Macris Ansprache dürfte jedoch nicht die von der Regierung erhoffte Wirkung gehabt haben, denn bereits kurz darauf legte der US-Dollar erneut auf über 39 Pesos zu und steigt seither weiter. Um dessen Absturz zu bremsen, war erst in der Vorwoche eine vorzeitige Auszahlung von IWF-Krediten vereinbart worden. Auch diese Maßnahme blieb jedoch ohne Wirkung.
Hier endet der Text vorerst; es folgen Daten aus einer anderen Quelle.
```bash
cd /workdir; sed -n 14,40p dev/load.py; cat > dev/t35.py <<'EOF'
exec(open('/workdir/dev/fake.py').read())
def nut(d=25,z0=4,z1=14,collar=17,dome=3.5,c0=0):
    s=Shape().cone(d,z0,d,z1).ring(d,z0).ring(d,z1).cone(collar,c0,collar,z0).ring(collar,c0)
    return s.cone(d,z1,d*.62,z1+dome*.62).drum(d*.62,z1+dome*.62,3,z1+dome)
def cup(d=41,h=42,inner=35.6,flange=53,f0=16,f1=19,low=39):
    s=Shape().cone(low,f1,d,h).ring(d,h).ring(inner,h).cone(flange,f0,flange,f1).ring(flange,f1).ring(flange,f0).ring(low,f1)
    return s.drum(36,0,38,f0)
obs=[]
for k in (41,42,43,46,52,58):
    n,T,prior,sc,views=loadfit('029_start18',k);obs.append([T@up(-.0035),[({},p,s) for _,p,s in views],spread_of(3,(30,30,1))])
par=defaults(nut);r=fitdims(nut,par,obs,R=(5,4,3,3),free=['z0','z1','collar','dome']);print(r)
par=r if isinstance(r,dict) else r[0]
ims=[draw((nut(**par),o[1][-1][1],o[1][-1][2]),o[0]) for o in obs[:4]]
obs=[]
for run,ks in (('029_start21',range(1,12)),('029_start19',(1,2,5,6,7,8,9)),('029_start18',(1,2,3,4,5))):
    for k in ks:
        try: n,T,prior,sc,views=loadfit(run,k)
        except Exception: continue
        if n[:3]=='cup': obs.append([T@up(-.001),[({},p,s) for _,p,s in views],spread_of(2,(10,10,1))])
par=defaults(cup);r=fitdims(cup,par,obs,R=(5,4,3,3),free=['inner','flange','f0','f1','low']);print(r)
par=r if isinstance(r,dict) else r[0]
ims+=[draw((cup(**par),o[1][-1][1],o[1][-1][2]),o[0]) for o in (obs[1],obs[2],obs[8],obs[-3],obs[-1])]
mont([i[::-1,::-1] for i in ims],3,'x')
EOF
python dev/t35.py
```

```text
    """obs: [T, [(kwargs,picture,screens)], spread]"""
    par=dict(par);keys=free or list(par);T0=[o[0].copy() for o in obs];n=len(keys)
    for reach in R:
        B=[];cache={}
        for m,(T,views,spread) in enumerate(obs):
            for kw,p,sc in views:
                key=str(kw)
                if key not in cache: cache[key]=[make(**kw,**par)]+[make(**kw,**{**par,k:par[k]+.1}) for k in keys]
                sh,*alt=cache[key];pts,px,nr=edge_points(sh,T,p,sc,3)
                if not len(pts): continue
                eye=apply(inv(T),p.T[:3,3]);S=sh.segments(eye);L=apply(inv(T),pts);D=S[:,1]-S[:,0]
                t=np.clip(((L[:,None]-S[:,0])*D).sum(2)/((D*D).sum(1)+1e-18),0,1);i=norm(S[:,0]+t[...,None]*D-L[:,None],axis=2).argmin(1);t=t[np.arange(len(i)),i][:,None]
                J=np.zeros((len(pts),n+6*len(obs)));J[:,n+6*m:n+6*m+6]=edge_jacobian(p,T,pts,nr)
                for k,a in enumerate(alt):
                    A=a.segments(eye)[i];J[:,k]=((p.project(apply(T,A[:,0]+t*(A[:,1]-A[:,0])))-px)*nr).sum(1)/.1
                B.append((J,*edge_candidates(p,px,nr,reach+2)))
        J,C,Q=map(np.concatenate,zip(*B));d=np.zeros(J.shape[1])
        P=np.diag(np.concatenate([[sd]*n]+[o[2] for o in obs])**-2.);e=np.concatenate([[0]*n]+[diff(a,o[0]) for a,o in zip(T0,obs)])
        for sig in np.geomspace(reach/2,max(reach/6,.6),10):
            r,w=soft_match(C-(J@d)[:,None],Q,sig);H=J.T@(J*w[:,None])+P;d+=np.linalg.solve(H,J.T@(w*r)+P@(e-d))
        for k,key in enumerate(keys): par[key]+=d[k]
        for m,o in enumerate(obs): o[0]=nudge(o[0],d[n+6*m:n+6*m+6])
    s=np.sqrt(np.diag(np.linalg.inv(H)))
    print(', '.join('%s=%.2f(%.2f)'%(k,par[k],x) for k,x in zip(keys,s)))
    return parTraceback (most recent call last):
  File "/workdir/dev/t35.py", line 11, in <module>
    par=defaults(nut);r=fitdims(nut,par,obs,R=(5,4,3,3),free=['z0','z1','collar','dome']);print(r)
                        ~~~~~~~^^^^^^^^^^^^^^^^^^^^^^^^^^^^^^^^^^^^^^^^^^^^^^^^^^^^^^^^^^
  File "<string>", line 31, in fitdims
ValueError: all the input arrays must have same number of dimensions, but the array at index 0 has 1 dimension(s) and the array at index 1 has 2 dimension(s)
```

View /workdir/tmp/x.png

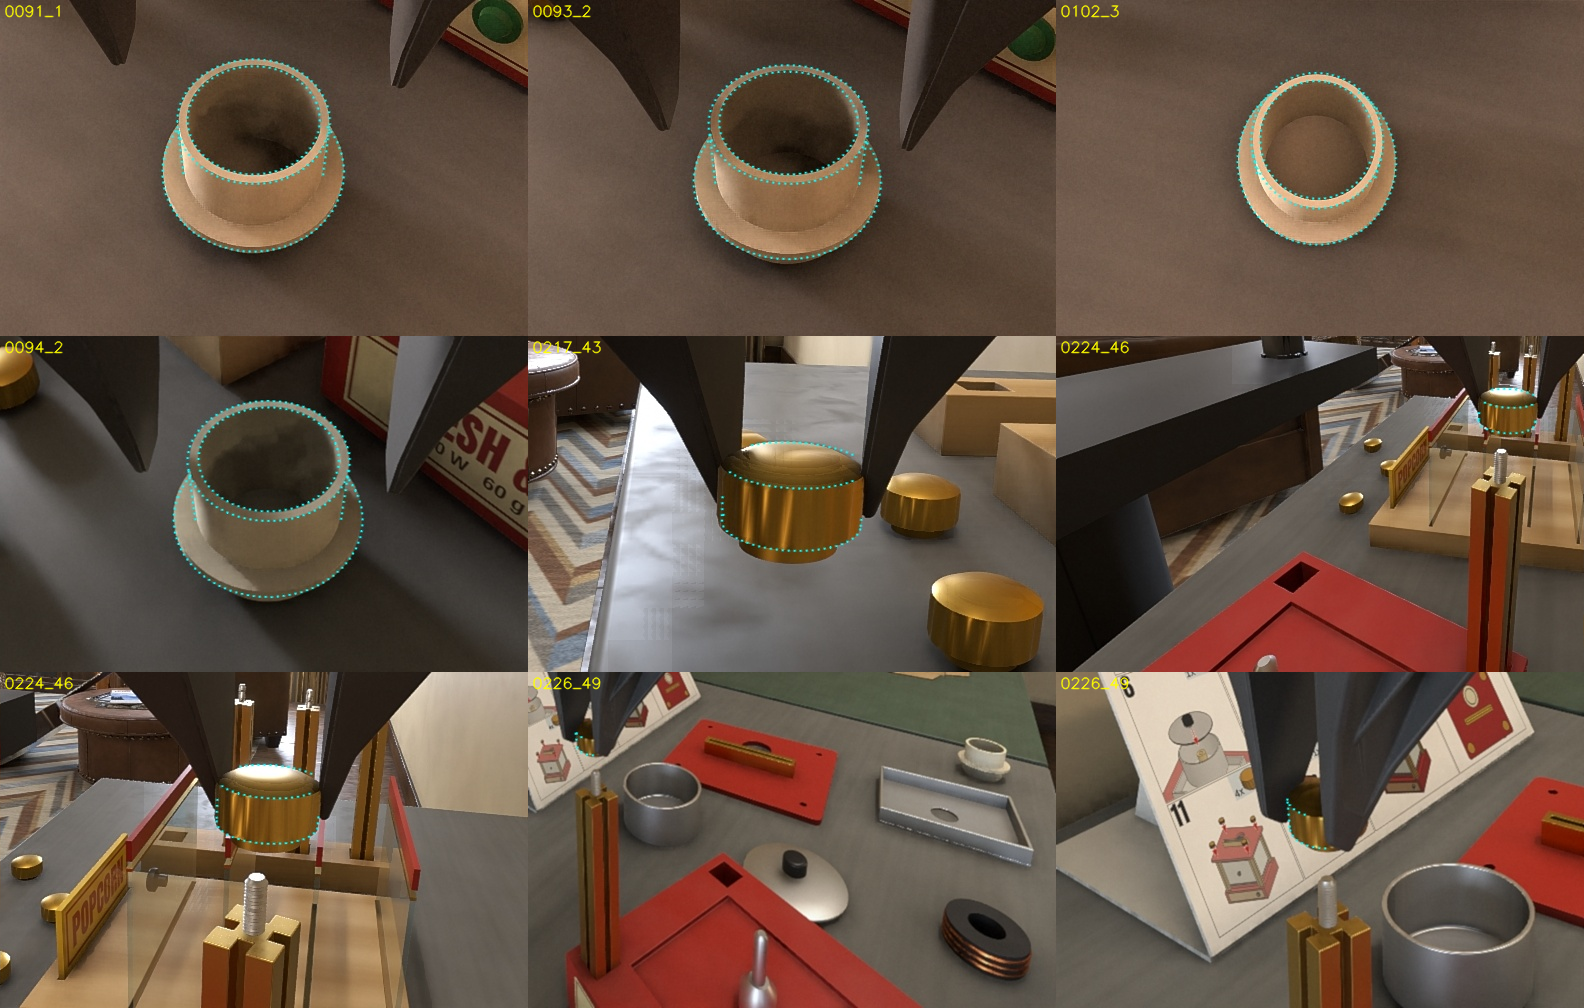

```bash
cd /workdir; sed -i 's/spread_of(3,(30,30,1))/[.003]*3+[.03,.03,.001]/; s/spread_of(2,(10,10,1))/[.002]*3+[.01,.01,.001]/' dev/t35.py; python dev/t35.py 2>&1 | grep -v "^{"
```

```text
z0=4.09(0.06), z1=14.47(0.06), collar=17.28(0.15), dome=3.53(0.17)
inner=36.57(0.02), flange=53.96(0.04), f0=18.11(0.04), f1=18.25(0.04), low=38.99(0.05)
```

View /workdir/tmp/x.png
Soziale Organisationen kritisierten die angekündigten Maßnahmen der Regierung indes scharf. In einem Kommuniqué heißt es dazu: "Die Regierung will ihr Modell der Strukturanpassung und der Plünderung weiterführen, indem sie diese mit miserablen Sozialhilfegeldern auszugleichen versucht, die, sobald sie in den Geldbörsen der Menschen ankommen, schon wieder verpufft sind." Der Gewerkschaftsdachverband CGT betonte, Macris Ansprache habe lediglich Symbolcharakter gehabt. Im Hinblick auf die Zusammenlegung der Ministerien entstehe der Eindruck, dass "die Probleme der Arbeit und der Gesundheit der Arbeiter lediglich als mögliche Sparposten im Verwaltungsbudget gesehen werden." Die CGT hatte für 25. September bereits einen erneuten landesweiten Generalstreik angekündigt, der nun möglicherweise vorverlegt werden soll.